En la cima de la imponente Sierra Nevada de Santa Marta, a escasos kilómetros del bullicio urbano, se halla un sitio que parece haber sido extraído de una historia fantástica: Taironaka, un lugar en el que la leyenda de los antiguos Tayrona resurge con cada roca, cada camino y cada murmullo del río Don Diego.
A primera vista, Taironaka no se distingue mucho de una finca de ecoturismo, pero es suficiente con dar unos pasos para experimentar la sensación de que el tiempo parece parar.
Los senderos empedrados, las terrazas de ceremonia y los vestigios arqueológicos narran un relato de siglos. En este lugar, los Tayrona residieron, laboraron y veneraron a la naturaleza, dejando un legado tan profundo como las raíces de los árboles que hoy en día envuelven el sitio.

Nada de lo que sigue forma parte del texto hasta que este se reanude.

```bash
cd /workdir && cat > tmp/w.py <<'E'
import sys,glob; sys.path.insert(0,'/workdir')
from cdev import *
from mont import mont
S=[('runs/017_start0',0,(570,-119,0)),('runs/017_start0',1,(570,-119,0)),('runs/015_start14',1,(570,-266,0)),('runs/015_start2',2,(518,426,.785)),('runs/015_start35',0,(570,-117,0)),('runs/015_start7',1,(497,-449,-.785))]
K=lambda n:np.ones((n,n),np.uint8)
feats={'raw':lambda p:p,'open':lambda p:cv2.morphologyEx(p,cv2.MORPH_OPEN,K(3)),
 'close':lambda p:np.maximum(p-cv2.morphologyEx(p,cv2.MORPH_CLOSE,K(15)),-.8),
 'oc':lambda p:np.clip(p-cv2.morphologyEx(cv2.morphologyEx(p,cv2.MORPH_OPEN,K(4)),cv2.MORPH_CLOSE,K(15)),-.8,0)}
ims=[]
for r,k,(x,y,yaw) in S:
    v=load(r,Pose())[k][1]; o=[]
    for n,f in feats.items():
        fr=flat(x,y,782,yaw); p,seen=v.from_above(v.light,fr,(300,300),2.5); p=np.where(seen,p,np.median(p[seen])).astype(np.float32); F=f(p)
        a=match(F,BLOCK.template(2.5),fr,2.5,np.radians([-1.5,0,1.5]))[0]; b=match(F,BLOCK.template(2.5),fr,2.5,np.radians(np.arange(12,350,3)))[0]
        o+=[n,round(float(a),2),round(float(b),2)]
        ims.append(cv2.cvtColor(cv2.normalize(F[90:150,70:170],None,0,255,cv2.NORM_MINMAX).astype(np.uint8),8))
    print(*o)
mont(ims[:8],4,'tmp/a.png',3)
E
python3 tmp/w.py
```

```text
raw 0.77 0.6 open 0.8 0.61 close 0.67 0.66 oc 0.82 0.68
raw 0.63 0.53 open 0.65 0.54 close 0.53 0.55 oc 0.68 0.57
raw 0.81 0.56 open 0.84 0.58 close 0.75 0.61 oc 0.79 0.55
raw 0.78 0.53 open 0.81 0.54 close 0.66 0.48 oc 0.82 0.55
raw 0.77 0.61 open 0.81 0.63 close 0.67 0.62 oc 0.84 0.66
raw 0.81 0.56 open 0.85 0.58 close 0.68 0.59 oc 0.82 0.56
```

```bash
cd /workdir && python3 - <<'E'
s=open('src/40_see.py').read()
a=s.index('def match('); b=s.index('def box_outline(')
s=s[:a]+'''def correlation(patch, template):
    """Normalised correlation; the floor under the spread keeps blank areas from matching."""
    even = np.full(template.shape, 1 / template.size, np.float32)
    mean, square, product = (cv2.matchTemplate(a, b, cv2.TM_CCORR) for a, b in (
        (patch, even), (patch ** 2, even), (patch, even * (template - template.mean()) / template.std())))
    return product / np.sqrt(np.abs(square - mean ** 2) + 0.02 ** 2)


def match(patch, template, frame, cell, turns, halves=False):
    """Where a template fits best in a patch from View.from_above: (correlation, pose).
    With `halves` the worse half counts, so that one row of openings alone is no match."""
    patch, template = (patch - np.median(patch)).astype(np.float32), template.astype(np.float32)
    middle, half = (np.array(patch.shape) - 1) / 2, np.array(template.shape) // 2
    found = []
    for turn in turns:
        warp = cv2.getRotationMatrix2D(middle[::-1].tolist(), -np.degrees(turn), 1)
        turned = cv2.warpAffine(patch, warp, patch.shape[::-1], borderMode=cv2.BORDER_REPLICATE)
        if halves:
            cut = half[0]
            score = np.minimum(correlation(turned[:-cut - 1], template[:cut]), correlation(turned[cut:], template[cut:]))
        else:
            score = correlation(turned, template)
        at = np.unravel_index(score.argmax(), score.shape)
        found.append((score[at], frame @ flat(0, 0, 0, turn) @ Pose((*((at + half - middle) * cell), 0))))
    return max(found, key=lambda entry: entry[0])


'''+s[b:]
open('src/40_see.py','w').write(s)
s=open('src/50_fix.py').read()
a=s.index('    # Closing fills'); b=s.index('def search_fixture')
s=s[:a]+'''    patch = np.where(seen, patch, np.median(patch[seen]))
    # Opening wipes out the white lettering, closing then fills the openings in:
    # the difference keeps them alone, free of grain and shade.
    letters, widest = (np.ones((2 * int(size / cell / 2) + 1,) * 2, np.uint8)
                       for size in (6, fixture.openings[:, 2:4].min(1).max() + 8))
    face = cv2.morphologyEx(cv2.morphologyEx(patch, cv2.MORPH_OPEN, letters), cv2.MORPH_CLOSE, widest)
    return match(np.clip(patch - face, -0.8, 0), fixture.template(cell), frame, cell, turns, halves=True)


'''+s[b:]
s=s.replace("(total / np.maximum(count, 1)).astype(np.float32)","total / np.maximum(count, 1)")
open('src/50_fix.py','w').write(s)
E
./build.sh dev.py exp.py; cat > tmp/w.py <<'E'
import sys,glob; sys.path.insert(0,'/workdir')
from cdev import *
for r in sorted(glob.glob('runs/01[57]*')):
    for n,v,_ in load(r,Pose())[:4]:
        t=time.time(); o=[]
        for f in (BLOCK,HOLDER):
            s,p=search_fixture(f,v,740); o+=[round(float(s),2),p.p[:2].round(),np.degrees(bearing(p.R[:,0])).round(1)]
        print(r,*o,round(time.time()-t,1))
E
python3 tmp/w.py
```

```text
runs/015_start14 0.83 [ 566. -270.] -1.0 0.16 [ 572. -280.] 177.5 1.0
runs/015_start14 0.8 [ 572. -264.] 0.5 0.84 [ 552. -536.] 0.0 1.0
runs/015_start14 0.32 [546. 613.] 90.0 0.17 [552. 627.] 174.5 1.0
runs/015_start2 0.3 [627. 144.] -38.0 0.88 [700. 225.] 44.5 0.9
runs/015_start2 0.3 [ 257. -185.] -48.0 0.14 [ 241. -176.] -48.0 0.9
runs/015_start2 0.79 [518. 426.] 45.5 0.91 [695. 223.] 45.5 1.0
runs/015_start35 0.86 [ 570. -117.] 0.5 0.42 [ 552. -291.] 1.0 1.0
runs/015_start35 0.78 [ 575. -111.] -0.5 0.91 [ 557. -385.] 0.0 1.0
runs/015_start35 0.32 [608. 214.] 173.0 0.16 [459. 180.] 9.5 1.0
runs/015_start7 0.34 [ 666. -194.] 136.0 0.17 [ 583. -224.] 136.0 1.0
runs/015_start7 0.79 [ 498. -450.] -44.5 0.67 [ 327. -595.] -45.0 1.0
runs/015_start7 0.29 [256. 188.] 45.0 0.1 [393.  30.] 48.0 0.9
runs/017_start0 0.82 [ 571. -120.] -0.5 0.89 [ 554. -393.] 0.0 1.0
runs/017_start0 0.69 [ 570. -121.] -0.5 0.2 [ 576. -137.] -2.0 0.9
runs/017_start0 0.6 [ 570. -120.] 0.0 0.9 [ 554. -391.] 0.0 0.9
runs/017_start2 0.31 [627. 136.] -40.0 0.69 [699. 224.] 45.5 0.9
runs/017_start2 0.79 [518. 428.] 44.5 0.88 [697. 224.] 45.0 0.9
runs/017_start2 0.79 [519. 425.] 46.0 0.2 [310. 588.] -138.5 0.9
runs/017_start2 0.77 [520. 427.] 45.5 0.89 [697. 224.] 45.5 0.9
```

¿Cómo llegar a Taironaka desde Santa Marta?
Taironaka está ubicado a 56 kilómetros de Santa Marta, en la vía que conduce a La Guajira. Llegar es sencillo y las opciones de transporte se ajustan a diferentes presupuestos:
Transporte público: Desde el Mercado Público de Santa Marta o el Terminal de Transporte, puedes tomar un bus o colectivo que cubra la ruta Santa Marta – Palomino. Indica al conductor que te baje en la entrada del río Don Diego. El costo aproximado es de 25.000 COP por persona y el trayecto dura entre 1.5 y 2 horas. Desde la carretera, una caminata de 15 minutos o un mototaxi (por unos 5.000 COP) te llevarán al muelle para cruzar el río hacia Taironaka.
Transporte privado: También puedes contratar un taxi o un servicio especial. El costo de un viaje privado ronda los 150.000 a 180.000 COP ida y vuelta, dependiendo de la temporada y la negociación con el conductor.
Vehículo propio: Si tienes carro, simplemente sigue la carretera Troncal del Caribe hasta el punto indicado. Hay parqueaderos seguros cerca del acceso al río.
Esta pequeña joya situada cerca de Santa Marta no es solo un sitio para recorrer. Es una señal de que, incluso en la velocidad acelerada del mundo contemporáneo, la vinculación con la naturaleza y la historia continúa siendo factible. Taironaka es la pequeña Ciudad Perdida que, a pesar de ser más accesible, conserva la misma esencia: la de una comunidad que residió con el corazón en la colina y el espíritu en el río.